The founder and editor of an underground newspaper reporting from inside Syria has urged British journalists not to forget the story and plight of ordinary Syrians while focusing on the activities of Isis.
Kholoud Waleed spoke to Press Gazette over Skype, for security reasons, from an undisclosed location after being named as the winner of the 2015 Anna Politkovskaya award, given by the group Reach All Women in War.
She helped set up Enab Baladi (Grapes of My Country) in 2012 to chronicle the plight of ordinary Syrians.
She currently lives in exile outside Syria but editors of Enab Baladi pass in and out of the country. The paper also has a number of reporters inside the stricken country.
Three of the paper's editors have been killed and other staffers have been detained by the Syrian regime.The paper’s editors and journalists write under pseudonyms.
Waleed and a group of female friends began organising demonstrations calling for democracy and human rights in 2012 and then went on to found the newspaper which reports on daily life in Syria and seeks to expose war crimes against civilians.
It started with a print run of 300 and has since risen to 5,000 a week, printed in Turkey and smuggled into the country.
Asked where threats to the newspaper staff come from, Waleed says: “Everyone. We receive threats from the government and from the extremists. When we first started it was the security threat from the regime. They detained some of our colleagues and three of our colleagues were killed by the regime’s shelling.
“Sometimes we receive threats from the extremists because we are writing against them and they prevent the newspaper being distributed in areas which they control.

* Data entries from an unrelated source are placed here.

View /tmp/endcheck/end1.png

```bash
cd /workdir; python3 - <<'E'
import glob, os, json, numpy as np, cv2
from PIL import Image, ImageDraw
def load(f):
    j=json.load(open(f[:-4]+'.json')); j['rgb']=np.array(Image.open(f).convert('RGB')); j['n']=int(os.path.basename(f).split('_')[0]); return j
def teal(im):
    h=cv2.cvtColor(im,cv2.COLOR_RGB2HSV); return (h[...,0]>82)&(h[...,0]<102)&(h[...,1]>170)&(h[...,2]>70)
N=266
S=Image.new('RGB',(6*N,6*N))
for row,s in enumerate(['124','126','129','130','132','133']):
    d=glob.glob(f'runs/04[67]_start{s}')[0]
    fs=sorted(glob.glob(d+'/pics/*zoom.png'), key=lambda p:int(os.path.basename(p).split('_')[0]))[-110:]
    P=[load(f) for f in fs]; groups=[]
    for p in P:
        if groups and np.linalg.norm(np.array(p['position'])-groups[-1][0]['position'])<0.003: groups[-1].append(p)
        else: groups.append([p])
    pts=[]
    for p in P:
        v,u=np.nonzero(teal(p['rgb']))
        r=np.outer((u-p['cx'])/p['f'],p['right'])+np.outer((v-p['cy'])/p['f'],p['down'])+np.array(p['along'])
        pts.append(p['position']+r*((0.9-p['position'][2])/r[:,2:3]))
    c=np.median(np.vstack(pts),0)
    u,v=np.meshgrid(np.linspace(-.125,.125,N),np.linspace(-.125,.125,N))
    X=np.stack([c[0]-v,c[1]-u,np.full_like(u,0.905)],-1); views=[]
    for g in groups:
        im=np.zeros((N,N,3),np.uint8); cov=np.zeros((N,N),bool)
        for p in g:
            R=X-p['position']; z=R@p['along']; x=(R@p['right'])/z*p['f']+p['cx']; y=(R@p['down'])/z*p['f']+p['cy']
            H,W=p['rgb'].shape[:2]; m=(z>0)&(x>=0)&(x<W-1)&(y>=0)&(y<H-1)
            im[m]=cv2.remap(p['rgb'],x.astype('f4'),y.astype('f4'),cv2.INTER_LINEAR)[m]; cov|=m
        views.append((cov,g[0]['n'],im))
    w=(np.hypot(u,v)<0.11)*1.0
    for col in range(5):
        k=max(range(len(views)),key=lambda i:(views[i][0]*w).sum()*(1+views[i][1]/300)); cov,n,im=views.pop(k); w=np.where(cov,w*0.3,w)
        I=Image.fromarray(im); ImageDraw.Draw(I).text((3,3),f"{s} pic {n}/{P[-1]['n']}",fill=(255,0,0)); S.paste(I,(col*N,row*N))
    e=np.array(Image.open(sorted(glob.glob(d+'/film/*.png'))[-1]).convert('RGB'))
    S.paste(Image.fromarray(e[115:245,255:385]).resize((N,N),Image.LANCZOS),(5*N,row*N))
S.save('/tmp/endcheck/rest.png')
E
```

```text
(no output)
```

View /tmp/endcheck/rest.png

“We used to print the paper on house printers and distribute either at night or to our friends hand to hand or during demonstrations.”
Before founding the paper Waleed, 31, was a translator.
She says: “We were all amateurs. We just started this to document what was happening and to tell the rest of the world these are the things we witness every day. After three years we’ve got the training and we’ve got the expertise. We can call ourselves journalists now, I think.”
Asked what the biggest story Enab Baladi has covered is, she says: “In August 2012 the regime committed one of the most vicious atrocities in our home town of Daria, they committed a massacre there. They killed around 800 people in three days.
“We recorded everything there. We started to publish the photos of the people who were missing, killed or arrested by the regime. By doing that it was a way of recording the collective memory of something dreadful that happened.”
The massacre was covered by other media, but Waleed says her newspaper was able to provide a different take because: “We were there, we were in the same place – talking to the people and taking photos.”
Asked for her views on Western media coverage of Syria, she says: “Nowadays when the extremists take control of some parts of Syria all the Western media concentrates on them as if there’s nothing in Syria other than extremists and cutting off heads.
“They forget everything about about the regime extremists, and the people who have survived the war – the amazing people who have resisted everything, resisted the regime and the extremists and are working on literacy projects and peace development projects. No one says anything about them. It is all about Isis and its crimes.
"They are not covering the other side or the regime atrocities: the forced resettlement, the continuous shelling by barrel bombs and continuous detention of young people, especially from rebel areas, the sieges and the killing.
“They forget the little tiny lives of the Syrians inside Syria who are facing the Assad regime, the extremists and now the Russians."
Few Western journalists are currently reporting from inside Syria, largely because of the threat of kidnapping.
Asked what her message is to British journalists, Waleed says: “Please don’t forget those people are still surviving and still crying to the world the need for freedom and change."
Speaking about the Anna Politkovskaya award, which was announced on the ninth anniversary of the campaigning Russian journalist's murder, Waleed said: “Ironically, her assassin has not been brought to justice yet, the same like the assassin of Syria is still ruling it, after five years of brutality against the Syrian people, who aspired for freedom and change.
“It is also painful to follow in the steps of Razan Zeitouneh, and be in her own place receiving this award, without having her by my side. Razan was kidnapped by the ‘Army of Islam’, who was supposed to protect us, the Syrians, but turned out that they too do not tolerate free voices, who are exposing the truth about the war crimes in Syria.
“This award comes at a time when the Russian government is openly involved in the crimes that the Assad regime commit daily against the Syrian people, and all evil powers have joined forces to kill the Syrians, who deserve the whole world to back them, not be partner in killing them, including ISIS, terrorists, Iranian mercenaries, Hizbullah, and who are supported by the silence of the international community.”
Elena Kudimova, Politkovskaya’s sister, is a member of the awards committee.
She said: “I believe that Anna would have been highly satisfied and proud with our choice of a recipient for this year’s award. This brave woman from Syria, Kholoud Waleed, is doing the same dangerous work as Anna did: against all odds and in the face of threats to her own life, keeps informing the Syrian people and the world about the life and the suffering of the civilians in war torn areas.
“The newspaper she runs is a rare source of truthful facts for the people in Syria, who are left either in an information vacuum or are subjected to heavy state propaganda. With this award we celebrate all courageous women journalists around the world who under no circumstances stop delivering the truth to their audience and the world.”